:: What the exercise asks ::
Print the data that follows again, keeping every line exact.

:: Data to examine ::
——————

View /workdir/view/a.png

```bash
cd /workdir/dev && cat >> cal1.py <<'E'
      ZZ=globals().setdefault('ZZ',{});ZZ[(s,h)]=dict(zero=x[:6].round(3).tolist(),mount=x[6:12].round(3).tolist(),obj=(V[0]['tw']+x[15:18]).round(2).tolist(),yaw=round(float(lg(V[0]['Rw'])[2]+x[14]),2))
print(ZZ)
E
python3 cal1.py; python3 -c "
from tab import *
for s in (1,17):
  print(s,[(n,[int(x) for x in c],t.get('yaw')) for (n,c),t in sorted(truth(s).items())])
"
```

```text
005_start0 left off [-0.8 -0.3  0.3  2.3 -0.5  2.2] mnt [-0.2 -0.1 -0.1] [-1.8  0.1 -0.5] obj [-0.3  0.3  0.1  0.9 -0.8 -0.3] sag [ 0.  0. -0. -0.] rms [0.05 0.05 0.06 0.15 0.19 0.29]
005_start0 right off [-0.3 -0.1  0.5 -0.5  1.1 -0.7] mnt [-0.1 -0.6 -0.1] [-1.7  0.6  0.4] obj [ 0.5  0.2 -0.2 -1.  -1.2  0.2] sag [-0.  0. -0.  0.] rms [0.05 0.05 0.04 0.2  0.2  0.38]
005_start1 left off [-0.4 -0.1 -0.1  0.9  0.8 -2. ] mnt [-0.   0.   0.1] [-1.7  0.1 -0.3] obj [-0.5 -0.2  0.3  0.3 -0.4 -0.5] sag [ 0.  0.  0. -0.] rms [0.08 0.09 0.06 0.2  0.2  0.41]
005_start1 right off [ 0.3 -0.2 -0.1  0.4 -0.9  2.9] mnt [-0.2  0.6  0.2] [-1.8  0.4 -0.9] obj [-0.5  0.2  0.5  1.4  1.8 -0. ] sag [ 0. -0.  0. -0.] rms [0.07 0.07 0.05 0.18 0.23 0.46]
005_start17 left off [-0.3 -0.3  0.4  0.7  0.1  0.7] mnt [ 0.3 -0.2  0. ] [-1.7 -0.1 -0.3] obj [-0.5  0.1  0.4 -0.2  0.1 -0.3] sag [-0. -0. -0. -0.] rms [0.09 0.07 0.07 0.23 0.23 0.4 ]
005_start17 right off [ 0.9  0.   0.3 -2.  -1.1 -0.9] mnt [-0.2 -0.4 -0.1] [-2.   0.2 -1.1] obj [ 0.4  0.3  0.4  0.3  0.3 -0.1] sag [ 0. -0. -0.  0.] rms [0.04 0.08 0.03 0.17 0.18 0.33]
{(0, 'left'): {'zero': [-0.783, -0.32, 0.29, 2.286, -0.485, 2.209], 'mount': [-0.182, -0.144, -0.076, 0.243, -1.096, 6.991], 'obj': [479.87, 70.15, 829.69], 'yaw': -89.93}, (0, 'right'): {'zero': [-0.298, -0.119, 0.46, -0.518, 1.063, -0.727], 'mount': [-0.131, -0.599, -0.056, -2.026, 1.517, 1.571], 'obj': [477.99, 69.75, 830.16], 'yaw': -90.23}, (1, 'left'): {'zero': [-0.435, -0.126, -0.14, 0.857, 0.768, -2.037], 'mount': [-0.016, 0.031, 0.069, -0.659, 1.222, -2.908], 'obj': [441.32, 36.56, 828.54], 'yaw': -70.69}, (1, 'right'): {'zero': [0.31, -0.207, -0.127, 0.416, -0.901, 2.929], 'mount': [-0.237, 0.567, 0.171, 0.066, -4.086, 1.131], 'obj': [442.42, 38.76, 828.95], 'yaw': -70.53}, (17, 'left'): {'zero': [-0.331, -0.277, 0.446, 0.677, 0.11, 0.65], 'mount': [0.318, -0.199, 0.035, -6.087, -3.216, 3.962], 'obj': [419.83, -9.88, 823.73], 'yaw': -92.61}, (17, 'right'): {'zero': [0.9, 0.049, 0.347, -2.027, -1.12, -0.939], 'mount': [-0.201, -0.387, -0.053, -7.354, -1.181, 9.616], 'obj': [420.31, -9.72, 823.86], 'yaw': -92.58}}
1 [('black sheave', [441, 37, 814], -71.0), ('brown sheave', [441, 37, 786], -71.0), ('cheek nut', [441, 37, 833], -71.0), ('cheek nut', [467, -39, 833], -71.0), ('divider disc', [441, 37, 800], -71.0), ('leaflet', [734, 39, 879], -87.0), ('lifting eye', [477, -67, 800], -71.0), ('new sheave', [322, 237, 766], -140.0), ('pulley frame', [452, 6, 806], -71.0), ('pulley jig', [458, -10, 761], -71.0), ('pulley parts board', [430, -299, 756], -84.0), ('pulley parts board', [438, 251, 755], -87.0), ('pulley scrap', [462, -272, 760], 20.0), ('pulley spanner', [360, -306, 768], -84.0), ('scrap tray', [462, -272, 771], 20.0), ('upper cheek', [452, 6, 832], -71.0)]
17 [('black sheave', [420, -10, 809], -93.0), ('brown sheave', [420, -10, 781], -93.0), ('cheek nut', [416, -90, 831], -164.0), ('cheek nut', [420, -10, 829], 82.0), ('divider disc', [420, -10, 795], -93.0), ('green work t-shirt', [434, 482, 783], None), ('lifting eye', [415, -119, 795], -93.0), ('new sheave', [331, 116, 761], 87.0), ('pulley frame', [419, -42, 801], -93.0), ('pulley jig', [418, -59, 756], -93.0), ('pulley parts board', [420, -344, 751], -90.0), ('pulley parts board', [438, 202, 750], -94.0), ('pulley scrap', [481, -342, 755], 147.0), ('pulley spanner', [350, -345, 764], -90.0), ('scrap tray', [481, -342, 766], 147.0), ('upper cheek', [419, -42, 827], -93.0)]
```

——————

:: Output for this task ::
View /workdir/view/a.png

```bash
cd /workdir/dev && cat >> cal1.py <<'E'
      ZZ=globals().setdefault('ZZ',{});ZZ[(s,h)]=dict(zero=x[:6].round(3).tolist(),mount=x[6:12].round(3).tolist(),obj=(V[0]['tw']+x[15:18]).round(2).tolist(),yaw=round(float(lg(V[0]['Rw'])[2]+x[14]),2))
print(ZZ)
E
python3 cal1.py; python3 -c "
from tab import *
for s in (1,17):
  print(s,[(n,[int(x) for x in c],t.get('yaw')) for (n,c),t in sorted(truth(s).items())])
"
```

```text
005_start0 left off [-0.8 -0.3  0.3  2.3 -0.5  2.2] mnt [-0.2 -0.1 -0.1] [-1.8  0.1 -0.5] obj [-0.3  0.3  0.1  0.9 -0.8 -0.3] sag [ 0.  0. -0. -0.] rms [0.05 0.05 0.06 0.15 0.19 0.29]
005_start0 right off [-0.3 -0.1  0.5 -0.5  1.1 -0.7] mnt [-0.1 -0.6 -0.1] [-1.7  0.6  0.4] obj [ 0.5  0.2 -0.2 -1.  -1.2  0.2] sag [-0.  0. -0.  0.] rms [0.05 0.05 0.04 0.2  0.2  0.38]
005_start1 left off [-0.4 -0.1 -0.1  0.9  0.8 -2. ] mnt [-0.   0.   0.1] [-1.7  0.1 -0.3] obj [-0.5 -0.2  0.3  0.3 -0.4 -0.5] sag [ 0.  0.  0. -0.] rms [0.08 0.09 0.06 0.2  0.2  0.41]
005_start1 right off [ 0.3 -0.2 -0.1  0.4 -0.9  2.9] mnt [-0.2  0.6  0.2] [-1.8  0.4 -0.9] obj [-0.5  0.2  0.5  1.4  1.8 -0. ] sag [ 0. -0.  0. -0.] rms [0.07 0.07 0.05 0.18 0.23 0.46]
005_start17 left off [-0.3 -0.3  0.4  0.7  0.1  0.7] mnt [ 0.3 -0.2  0. ] [-1.7 -0.1 -0.3] obj [-0.5  0.1  0.4 -0.2  0.1 -0.3] sag [-0. -0. -0. -0.] rms [0.09 0.07 0.07 0.23 0.23 0.4 ]
005_start17 right off [ 0.9  0.   0.3 -2.  -1.1 -0.9] mnt [-0.2 -0.4 -0.1] [-2.   0.2 -1.1] obj [ 0.4  0.3  0.4  0.3  0.3 -0.1] sag [ 0. -0. -0.  0.] rms [0.04 0.08 0.03 0.17 0.18 0.33]
{(0, 'left'): {'zero': [-0.783, -0.32, 0.29, 2.286, -0.485, 2.209], 'mount': [-0.182, -0.144, -0.076, 0.243, -1.096, 6.991], 'obj': [479.87, 70.15, 829.69], 'yaw': -89.93}, (0, 'right'): {'zero': [-0.298, -0.119, 0.46, -0.518, 1.063, -0.727], 'mount': [-0.131, -0.599, -0.056, -2.026, 1.517, 1.571], 'obj': [477.99, 69.75, 830.16], 'yaw': -90.23}, (1, 'left'): {'zero': [-0.435, -0.126, -0.14, 0.857, 0.768, -2.037], 'mount': [-0.016, 0.031, 0.069, -0.659, 1.222, -2.908], 'obj': [441.32, 36.56, 828.54], 'yaw': -70.69}, (1, 'right'): {'zero': [0.31, -0.207, -0.127, 0.416, -0.901, 2.929], 'mount': [-0.237, 0.567, 0.171, 0.066, -4.086, 1.131], 'obj': [442.42, 38.76, 828.95], 'yaw': -70.53}, (17, 'left'): {'zero': [-0.331, -0.277, 0.446, 0.677, 0.11, 0.65], 'mount': [0.318, -0.199, 0.035, -6.087, -3.216, 3.962], 'obj': [419.83, -9.88, 823.73], 'yaw': -92.61}, (17, 'right'): {'zero': [0.9, 0.049, 0.347, -2.027, -1.12, -0.939], 'mount': [-0.201, -0.387, -0.053, -7.354, -1.181, 9.616], 'obj': [420.31, -9.72, 823.86], 'yaw': -92.58}}
1 [('black sheave', [441, 37, 814], -71.0), ('brown sheave', [441, 37, 786], -71.0), ('cheek nut', [441, 37, 833], -71.0), ('cheek nut', [467, -39, 833], -71.0), ('divider disc', [441, 37, 800], -71.0), ('leaflet', [734, 39, 879], -87.0), ('lifting eye', [477, -67, 800], -71.0), ('new sheave', [322, 237, 766], -140.0), ('pulley frame', [452, 6, 806], -71.0), ('pulley jig', [458, -10, 761], -71.0), ('pulley parts board', [430, -299, 756], -84.0), ('pulley parts board', [438, 251, 755], -87.0), ('pulley scrap', [462, -272, 760], 20.0), ('pulley spanner', [360, -306, 768], -84.0), ('scrap tray', [462, -272, 771], 20.0), ('upper cheek', [452, 6, 832], -71.0)]
17 [('black sheave', [420, -10, 809], -93.0), ('brown sheave', [420, -10, 781], -93.0), ('cheek nut', [416, -90, 831], -164.0), ('cheek nut', [420, -10, 829], 82.0), ('divider disc', [420, -10, 795], -93.0), ('green work t-shirt', [434, 482, 783], None), ('lifting eye', [415, -119, 795], -93.0), ('new sheave', [331, 116, 761], 87.0), ('pulley frame', [419, -42, 801], -93.0), ('pulley jig', [418, -59, 756], -93.0), ('pulley parts board', [420, -344, 751], -90.0), ('pulley parts board', [438, 202, 750], -94.0), ('pulley scrap', [481, -342, 755], 147.0), ('pulley spanner', [350, -345, 764], -90.0), ('scrap tray', [481, -342, 766], 147.0), ('upper cheek', [419, -42, 827], -93.0)]
```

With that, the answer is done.